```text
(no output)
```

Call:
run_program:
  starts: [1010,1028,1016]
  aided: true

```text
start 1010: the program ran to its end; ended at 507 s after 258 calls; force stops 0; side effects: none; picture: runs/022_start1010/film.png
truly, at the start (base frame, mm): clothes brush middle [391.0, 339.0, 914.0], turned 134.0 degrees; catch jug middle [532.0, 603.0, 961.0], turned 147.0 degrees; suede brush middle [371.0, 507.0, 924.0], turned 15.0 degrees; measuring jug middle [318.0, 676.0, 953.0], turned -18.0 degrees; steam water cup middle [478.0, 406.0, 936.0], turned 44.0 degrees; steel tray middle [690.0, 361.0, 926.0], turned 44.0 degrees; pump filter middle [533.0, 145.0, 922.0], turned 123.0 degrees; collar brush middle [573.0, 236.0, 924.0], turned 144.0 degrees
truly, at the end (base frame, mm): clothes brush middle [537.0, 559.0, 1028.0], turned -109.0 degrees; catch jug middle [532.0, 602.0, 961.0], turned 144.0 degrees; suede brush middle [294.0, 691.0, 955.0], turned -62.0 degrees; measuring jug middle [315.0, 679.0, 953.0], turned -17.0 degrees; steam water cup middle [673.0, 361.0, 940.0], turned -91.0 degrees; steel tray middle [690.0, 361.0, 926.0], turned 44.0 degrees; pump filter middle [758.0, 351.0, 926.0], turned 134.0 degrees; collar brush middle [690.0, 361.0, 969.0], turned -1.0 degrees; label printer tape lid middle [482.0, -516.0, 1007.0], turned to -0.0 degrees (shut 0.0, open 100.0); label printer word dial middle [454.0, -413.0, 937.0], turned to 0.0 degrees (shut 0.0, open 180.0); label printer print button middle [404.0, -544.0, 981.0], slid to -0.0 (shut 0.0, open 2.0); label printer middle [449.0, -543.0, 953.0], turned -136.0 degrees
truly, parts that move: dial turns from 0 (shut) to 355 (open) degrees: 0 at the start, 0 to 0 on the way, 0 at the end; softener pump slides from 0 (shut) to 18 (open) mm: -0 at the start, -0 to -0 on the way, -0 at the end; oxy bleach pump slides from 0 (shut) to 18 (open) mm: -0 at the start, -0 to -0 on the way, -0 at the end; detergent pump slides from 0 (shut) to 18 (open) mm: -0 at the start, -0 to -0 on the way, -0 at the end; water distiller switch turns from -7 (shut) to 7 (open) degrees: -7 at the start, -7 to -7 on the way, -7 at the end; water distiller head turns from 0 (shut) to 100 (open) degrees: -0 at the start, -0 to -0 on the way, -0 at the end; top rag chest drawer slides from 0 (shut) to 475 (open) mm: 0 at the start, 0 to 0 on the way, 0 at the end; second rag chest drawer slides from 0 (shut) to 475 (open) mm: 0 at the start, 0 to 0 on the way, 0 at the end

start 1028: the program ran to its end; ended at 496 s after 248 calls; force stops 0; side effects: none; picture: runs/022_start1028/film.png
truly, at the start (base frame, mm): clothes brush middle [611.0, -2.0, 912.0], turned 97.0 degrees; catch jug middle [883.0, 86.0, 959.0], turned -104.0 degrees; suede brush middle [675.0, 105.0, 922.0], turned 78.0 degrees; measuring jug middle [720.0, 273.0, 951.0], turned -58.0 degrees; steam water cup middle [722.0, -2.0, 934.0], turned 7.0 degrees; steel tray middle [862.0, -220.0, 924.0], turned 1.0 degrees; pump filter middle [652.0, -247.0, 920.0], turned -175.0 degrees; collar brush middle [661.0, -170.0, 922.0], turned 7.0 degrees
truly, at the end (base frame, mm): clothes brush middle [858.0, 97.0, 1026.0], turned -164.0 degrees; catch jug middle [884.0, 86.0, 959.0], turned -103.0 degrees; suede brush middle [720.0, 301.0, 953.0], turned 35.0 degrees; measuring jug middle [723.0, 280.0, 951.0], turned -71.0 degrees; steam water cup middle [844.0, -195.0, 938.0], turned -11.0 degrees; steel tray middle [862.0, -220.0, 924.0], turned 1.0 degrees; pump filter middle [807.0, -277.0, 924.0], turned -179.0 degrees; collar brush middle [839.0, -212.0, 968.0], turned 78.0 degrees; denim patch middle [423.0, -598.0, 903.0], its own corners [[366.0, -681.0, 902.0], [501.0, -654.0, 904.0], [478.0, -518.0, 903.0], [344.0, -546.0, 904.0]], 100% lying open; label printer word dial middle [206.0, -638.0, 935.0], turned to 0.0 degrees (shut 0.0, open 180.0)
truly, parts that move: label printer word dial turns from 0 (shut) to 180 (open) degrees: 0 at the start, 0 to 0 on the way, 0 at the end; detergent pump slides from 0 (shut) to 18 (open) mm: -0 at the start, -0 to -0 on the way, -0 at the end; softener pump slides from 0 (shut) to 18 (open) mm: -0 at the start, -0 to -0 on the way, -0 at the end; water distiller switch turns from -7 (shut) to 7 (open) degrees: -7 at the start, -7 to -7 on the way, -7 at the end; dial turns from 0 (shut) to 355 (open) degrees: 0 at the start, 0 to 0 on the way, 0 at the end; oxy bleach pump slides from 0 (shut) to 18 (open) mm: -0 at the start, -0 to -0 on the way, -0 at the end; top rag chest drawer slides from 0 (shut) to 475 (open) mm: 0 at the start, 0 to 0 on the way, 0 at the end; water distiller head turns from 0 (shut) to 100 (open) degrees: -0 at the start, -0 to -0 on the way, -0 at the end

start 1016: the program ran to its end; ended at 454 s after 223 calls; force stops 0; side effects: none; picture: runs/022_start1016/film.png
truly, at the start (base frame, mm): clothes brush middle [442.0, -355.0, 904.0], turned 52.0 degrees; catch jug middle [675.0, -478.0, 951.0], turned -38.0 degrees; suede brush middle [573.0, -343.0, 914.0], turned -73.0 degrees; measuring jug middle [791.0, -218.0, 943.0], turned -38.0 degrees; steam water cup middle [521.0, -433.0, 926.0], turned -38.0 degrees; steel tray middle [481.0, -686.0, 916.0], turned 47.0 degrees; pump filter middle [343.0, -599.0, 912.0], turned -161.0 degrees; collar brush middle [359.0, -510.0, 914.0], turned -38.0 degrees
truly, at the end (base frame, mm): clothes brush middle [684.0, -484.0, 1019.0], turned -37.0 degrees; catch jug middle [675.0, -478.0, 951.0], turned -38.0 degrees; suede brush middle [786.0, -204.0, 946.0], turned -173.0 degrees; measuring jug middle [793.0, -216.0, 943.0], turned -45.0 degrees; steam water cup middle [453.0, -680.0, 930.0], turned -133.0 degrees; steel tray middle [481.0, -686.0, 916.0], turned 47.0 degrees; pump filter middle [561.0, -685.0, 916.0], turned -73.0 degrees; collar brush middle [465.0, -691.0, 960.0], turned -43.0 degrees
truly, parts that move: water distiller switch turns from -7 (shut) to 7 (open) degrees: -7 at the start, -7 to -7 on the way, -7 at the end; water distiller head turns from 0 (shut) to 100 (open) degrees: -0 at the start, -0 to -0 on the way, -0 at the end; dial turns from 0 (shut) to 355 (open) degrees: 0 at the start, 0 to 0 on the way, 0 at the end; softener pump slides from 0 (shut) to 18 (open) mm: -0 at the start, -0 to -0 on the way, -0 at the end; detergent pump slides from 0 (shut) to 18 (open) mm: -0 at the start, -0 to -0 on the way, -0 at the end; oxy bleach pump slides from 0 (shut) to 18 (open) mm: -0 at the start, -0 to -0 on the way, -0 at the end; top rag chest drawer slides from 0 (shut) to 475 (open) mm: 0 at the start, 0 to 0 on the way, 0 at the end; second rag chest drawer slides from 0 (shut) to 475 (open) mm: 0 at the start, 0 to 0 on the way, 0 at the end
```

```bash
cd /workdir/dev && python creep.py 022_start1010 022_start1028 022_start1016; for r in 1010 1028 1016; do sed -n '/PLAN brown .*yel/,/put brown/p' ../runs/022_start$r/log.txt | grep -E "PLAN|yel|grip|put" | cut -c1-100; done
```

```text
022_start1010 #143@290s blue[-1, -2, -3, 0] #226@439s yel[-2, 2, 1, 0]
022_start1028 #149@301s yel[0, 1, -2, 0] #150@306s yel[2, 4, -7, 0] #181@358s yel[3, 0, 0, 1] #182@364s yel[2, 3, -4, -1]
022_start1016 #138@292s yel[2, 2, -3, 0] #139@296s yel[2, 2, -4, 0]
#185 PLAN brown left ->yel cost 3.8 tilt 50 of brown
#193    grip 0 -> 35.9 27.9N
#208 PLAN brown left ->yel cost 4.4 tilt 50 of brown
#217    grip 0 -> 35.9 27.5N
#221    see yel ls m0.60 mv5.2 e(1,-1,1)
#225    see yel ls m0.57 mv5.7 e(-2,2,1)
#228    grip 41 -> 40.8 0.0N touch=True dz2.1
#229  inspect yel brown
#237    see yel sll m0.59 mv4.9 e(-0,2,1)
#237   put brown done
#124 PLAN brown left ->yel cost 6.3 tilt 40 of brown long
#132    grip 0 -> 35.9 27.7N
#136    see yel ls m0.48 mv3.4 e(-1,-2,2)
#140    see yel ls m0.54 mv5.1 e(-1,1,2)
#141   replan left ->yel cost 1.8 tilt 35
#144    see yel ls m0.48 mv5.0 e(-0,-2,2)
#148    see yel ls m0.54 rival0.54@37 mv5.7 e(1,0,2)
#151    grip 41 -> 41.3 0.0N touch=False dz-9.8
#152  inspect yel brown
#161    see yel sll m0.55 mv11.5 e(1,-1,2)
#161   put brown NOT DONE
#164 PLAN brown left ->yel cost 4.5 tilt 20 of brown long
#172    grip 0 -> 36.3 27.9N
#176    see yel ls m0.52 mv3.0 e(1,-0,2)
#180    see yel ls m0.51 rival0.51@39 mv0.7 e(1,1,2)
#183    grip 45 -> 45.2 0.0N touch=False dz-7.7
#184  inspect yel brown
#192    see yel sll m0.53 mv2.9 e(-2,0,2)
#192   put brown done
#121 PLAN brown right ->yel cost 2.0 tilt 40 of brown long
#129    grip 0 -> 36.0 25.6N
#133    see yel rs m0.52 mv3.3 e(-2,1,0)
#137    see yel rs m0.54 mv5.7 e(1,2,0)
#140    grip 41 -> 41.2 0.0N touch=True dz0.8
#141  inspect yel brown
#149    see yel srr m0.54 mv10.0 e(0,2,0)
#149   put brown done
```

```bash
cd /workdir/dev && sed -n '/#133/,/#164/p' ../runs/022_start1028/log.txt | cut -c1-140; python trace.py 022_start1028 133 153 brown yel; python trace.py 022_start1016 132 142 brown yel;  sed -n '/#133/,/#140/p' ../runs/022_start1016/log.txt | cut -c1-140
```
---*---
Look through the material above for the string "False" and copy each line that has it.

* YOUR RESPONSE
#151    grip 41 -> 41.3 0.0N touch=False dz-9.8
#183    grip 45 -> 45.2 0.0N touch=False dz-7.7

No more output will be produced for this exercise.